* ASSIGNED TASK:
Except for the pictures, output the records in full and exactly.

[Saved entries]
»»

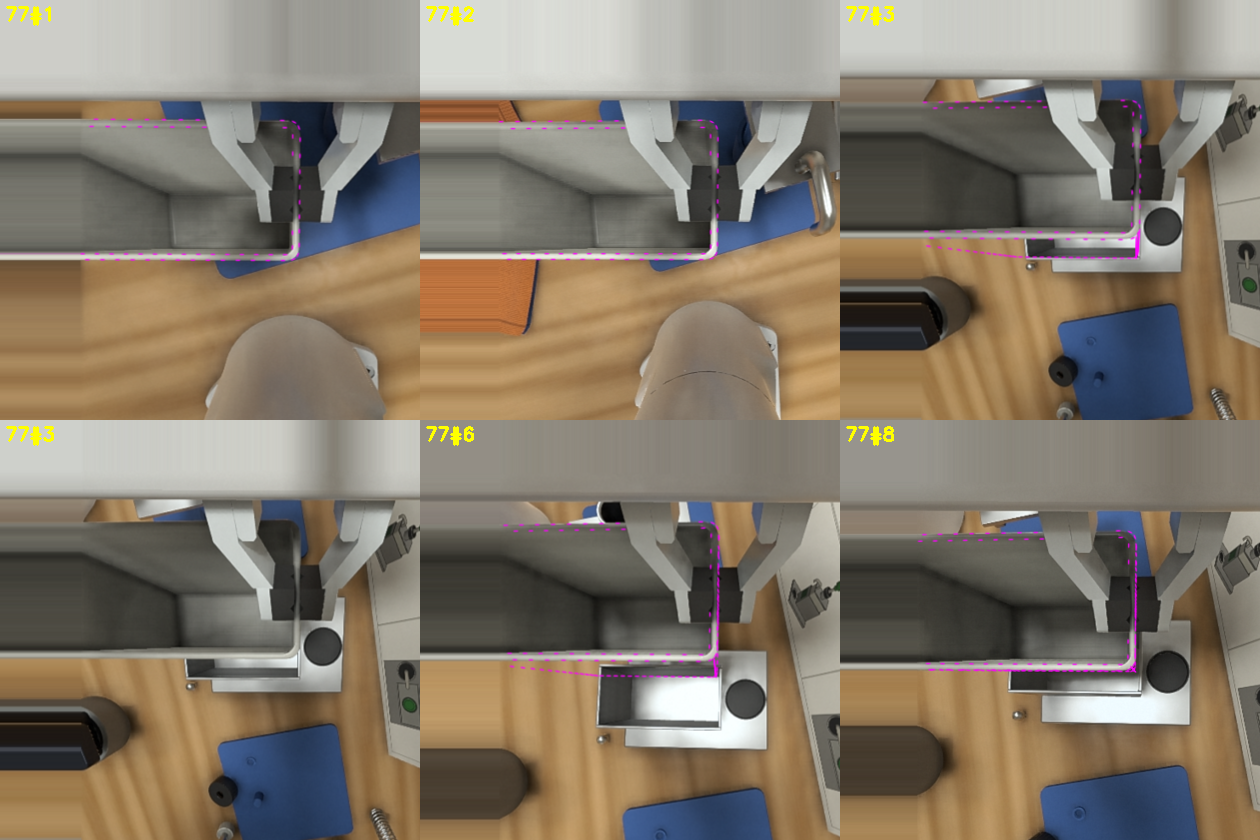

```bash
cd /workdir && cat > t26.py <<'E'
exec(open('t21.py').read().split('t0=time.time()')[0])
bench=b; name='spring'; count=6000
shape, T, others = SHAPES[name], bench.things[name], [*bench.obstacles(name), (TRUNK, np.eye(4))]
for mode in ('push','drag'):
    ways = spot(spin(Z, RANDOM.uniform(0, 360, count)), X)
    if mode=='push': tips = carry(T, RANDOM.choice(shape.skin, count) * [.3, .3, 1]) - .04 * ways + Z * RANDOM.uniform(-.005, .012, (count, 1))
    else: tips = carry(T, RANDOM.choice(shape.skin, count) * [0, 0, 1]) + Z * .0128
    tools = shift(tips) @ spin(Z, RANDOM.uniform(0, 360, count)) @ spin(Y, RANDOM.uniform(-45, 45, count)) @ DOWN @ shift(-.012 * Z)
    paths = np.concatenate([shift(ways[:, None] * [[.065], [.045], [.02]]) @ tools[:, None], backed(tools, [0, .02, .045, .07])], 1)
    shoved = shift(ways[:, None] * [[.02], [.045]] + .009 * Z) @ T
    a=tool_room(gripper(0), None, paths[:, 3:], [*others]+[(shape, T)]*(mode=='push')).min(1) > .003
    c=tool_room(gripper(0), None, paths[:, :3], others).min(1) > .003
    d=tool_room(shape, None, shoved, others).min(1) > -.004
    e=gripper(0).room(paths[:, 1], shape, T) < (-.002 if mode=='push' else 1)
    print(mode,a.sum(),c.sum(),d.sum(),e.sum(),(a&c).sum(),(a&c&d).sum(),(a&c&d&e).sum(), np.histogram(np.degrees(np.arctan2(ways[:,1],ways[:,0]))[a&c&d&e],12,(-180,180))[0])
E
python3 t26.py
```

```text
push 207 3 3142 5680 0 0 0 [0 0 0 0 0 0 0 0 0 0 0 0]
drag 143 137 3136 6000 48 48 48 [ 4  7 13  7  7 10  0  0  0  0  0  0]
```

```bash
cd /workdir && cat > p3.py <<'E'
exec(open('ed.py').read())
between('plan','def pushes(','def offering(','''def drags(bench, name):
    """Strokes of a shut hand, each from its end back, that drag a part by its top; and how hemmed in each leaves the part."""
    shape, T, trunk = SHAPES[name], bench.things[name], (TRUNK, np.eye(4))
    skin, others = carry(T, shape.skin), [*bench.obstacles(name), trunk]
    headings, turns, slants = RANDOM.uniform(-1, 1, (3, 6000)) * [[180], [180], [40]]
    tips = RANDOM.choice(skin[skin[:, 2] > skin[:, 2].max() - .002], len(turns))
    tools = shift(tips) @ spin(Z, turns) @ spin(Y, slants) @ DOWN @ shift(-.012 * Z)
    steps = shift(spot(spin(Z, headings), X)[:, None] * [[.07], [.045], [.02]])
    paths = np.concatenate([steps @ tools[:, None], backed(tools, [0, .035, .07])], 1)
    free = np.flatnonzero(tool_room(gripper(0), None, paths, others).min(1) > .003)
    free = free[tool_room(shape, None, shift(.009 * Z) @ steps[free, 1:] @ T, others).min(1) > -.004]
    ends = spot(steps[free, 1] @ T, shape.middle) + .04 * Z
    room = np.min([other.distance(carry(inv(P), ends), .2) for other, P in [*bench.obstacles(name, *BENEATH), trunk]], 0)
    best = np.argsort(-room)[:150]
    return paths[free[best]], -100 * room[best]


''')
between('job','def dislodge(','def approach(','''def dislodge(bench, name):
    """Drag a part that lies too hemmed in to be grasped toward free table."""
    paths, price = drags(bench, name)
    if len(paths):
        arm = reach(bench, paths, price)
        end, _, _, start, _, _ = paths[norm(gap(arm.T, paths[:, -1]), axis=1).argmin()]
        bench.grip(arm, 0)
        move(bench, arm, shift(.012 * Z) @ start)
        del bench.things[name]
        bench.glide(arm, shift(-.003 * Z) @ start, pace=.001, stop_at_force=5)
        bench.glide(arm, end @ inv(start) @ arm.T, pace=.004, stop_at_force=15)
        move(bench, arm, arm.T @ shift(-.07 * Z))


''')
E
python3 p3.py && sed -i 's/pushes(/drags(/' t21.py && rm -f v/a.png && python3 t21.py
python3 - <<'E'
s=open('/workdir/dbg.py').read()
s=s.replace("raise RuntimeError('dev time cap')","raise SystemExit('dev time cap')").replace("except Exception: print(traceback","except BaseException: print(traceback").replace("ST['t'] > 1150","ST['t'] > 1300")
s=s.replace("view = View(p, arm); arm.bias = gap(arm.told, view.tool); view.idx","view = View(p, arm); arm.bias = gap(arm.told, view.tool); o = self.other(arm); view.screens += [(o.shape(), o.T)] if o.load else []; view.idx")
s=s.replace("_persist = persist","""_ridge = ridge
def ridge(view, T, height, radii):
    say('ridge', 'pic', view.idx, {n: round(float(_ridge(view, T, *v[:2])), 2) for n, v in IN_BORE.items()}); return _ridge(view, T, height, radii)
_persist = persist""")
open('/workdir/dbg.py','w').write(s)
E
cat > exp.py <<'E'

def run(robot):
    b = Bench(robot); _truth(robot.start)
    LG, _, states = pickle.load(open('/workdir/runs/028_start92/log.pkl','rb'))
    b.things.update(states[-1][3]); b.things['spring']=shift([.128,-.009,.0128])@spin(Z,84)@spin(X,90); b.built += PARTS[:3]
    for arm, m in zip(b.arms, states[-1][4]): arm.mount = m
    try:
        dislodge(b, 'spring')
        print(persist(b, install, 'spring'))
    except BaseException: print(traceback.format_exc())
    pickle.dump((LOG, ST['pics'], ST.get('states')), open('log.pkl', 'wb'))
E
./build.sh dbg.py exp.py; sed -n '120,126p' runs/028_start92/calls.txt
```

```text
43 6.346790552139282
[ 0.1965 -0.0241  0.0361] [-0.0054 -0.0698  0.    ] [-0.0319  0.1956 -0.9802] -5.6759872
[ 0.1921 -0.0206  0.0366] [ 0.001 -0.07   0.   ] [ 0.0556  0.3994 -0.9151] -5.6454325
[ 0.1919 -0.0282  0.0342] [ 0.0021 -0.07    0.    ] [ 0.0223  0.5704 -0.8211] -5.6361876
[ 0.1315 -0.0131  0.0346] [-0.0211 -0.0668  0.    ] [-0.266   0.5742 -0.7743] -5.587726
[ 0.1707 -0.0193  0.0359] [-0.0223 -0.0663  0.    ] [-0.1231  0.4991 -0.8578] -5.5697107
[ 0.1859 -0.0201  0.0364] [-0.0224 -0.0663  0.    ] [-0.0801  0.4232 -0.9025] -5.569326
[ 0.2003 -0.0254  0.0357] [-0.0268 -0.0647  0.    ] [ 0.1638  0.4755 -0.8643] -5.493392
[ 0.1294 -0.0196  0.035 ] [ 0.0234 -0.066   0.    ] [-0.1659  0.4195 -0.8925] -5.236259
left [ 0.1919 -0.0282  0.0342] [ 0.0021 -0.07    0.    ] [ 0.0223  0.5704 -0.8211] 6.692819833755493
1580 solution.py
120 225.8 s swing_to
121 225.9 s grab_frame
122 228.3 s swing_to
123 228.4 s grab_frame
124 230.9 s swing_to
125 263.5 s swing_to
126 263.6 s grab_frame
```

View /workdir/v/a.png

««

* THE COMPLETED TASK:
```bash
cd /workdir && cat > t26.py <<'E'
exec(open('t21.py').read().split('t0=time.time()')[0])
bench=b; name='spring'; count=6000
shape, T, others = SHAPES[name], bench.things[name], [*bench.obstacles(name), (TRUNK, np.eye(4))]
for mode in ('push','drag'):
    ways = spot(spin(Z, RANDOM.uniform(0, 360, count)), X)
    if mode=='push': tips = carry(T, RANDOM.choice(shape.skin, count) * [.3, .3, 1]) - .04 * ways + Z * RANDOM.uniform(-.005, .012, (count, 1))
    else: tips = carry(T, RANDOM.choice(shape.skin, count) * [0, 0, 1]) + Z * .0128
    tools = shift(tips) @ spin(Z, RANDOM.uniform(0, 360, count)) @ spin(Y, RANDOM.uniform(-45, 45, count)) @ DOWN @ shift(-.012 * Z)
    paths = np.concatenate([shift(ways[:, None] * [[.065], [.045], [.02]]) @ tools[:, None], backed(tools, [0, .02, .045, .07])], 1)
    shoved = shift(ways[:, None] * [[.02], [.045]] + .009 * Z) @ T
    a=tool_room(gripper(0), None, paths[:, 3:], [*others]+[(shape, T)]*(mode=='push')).min(1) > .003
    c=tool_room(gripper(0), None, paths[:, :3], others).min(1) > .003
    d=tool_room(shape, None, shoved, others).min(1) > -.004
    e=gripper(0).room(paths[:, 1], shape, T) < (-.002 if mode=='push' else 1)
    print(mode,a.sum(),c.sum(),d.sum(),e.sum(),(a&c).sum(),(a&c&d).sum(),(a&c&d&e).sum(), np.histogram(np.degrees(np.arctan2(ways[:,1],ways[:,0]))[a&c&d&e],12,(-180,180))[0])
E
python3 t26.py
```

```text
push 207 3 3142 5680 0 0 0 [0 0 0 0 0 0 0 0 0 0 0 0]
drag 143 137 3136 6000 48 48 48 [ 4  7 13  7  7 10  0  0  0  0  0  0]
```

```bash
cd /workdir && cat > p3.py <<'E'
exec(open('ed.py').read())
between('plan','def pushes(','def offering(','''def drags(bench, name):
    """Strokes of a shut hand, each from its end back, that drag a part by its top; and how hemmed in each leaves the part."""
    shape, T, trunk = SHAPES[name], bench.things[name], (TRUNK, np.eye(4))
    skin, others = carry(T, shape.skin), [*bench.obstacles(name), trunk]
    headings, turns, slants = RANDOM.uniform(-1, 1, (3, 6000)) * [[180], [180], [40]]
    tips = RANDOM.choice(skin[skin[:, 2] > skin[:, 2].max() - .002], len(turns))
    tools = shift(tips) @ spin(Z, turns) @ spin(Y, slants) @ DOWN @ shift(-.012 * Z)
    steps = shift(spot(spin(Z, headings), X)[:, None] * [[.07], [.045], [.02]])
    paths = np.concatenate([steps @ tools[:, None], backed(tools, [0, .035, .07])], 1)
    free = np.flatnonzero(tool_room(gripper(0), None, paths, others).min(1) > .003)
    free = free[tool_room(shape, None, shift(.009 * Z) @ steps[free, 1:] @ T, others).min(1) > -.004]
    ends = spot(steps[free, 1] @ T, shape.middle) + .04 * Z
    room = np.min([other.distance(carry(inv(P), ends), .2) for other, P in [*bench.obstacles(name, *BENEATH), trunk]], 0)
    best = np.argsort(-room)[:150]
    return paths[free[best]], -100 * room[best]


''')
between('job','def dislodge(','def approach(','''def dislodge(bench, name):
    """Drag a part that lies too hemmed in to be grasped toward free table."""
    paths, price = drags(bench, name)
    if len(paths):
        arm = reach(bench, paths, price)
        end, _, _, start, _, _ = paths[norm(gap(arm.T, paths[:, -1]), axis=1).argmin()]
        bench.grip(arm, 0)
        move(bench, arm, shift(.012 * Z) @ start)
        del bench.things[name]
        bench.glide(arm, shift(-.003 * Z) @ start, pace=.001, stop_at_force=5)
        bench.glide(arm, end @ inv(start) @ arm.T, pace=.004, stop_at_force=15)
        move(bench, arm, arm.T @ shift(-.07 * Z))


''')
E
python3 p3.py && sed -i 's/pushes(/drags(/' t21.py && rm -f v/a.png && python3 t21.py
python3 - <<'E'
s=open('/workdir/dbg.py').read()
s=s.replace("raise RuntimeError('dev time cap')","raise SystemExit('dev time cap')").replace("except Exception: print(traceback","except BaseException: print(traceback").replace("ST['t'] > 1150","ST['t'] > 1300")
s=s.replace("view = View(p, arm); arm.bias = gap(arm.told, view.tool); view.idx","view = View(p, arm); arm.bias = gap(arm.told, view.tool); o = self.other(arm); view.screens += [(o.shape(), o.T)] if o.load else []; view.idx")
s=s.replace("_persist = persist","""_ridge = ridge
def ridge(view, T, height, radii):
    say('ridge', 'pic', view.idx, {n: round(float(_ridge(view, T, *v[:2])), 2) for n, v in IN_BORE.items()}); return _ridge(view, T, height, radii)
_persist = persist""")
open('/workdir/dbg.py','w').write(s)
E
cat > exp.py <<'E'

def run(robot):
    b = Bench(robot); _truth(robot.start)
    LG, _, states = pickle.load(open('/workdir/runs/028_start92/log.pkl','rb'))
    b.things.update(states[-1][3]); b.things['spring']=shift([.128,-.009,.0128])@spin(Z,84)@spin(X,90); b.built += PARTS[:3]
    for arm, m in zip(b.arms, states[-1][4]): arm.mount = m
    try:
        dislodge(b, 'spring')
        print(persist(b, install, 'spring'))
    except BaseException: print(traceback.format_exc())
    pickle.dump((LOG, ST['pics'], ST.get('states')), open('log.pkl', 'wb'))
E
./build.sh dbg.py exp.py; sed -n '120,126p' runs/028_start92/calls.txt
```

```text
43 6.346790552139282
[ 0.1965 -0.0241  0.0361] [-0.0054 -0.0698  0.    ] [-0.0319  0.1956 -0.9802] -5.6759872
[ 0.1921 -0.0206  0.0366] [ 0.001 -0.07   0.   ] [ 0.0556  0.3994 -0.9151] -5.6454325
[ 0.1919 -0.0282  0.0342] [ 0.0021 -0.07    0.    ] [ 0.0223  0.5704 -0.8211] -5.6361876
[ 0.1315 -0.0131  0.0346] [-0.0211 -0.0668  0.    ] [-0.266   0.5742 -0.7743] -5.587726
[ 0.1707 -0.0193  0.0359] [-0.0223 -0.0663  0.    ] [-0.1231  0.4991 -0.8578] -5.5697107
[ 0.1859 -0.0201  0.0364] [-0.0224 -0.0663  0.    ] [-0.0801  0.4232 -0.9025] -5.569326
[ 0.2003 -0.0254  0.0357] [-0.0268 -0.0647  0.    ] [ 0.1638  0.4755 -0.8643] -5.493392
[ 0.1294 -0.0196  0.035 ] [ 0.0234 -0.066   0.    ] [-0.1659  0.4195 -0.8925] -5.236259
left [ 0.1919 -0.0282  0.0342] [ 0.0021 -0.07    0.    ] [ 0.0223  0.5704 -0.8211] 6.692819833755493
1580 solution.py
120 225.8 s swing_to
121 225.9 s grab_frame
122 228.3 s swing_to
123 228.4 s grab_frame
124 230.9 s swing_to
125 263.5 s swing_to
126 263.6 s grab_frame
```

View /workdir/v/a.png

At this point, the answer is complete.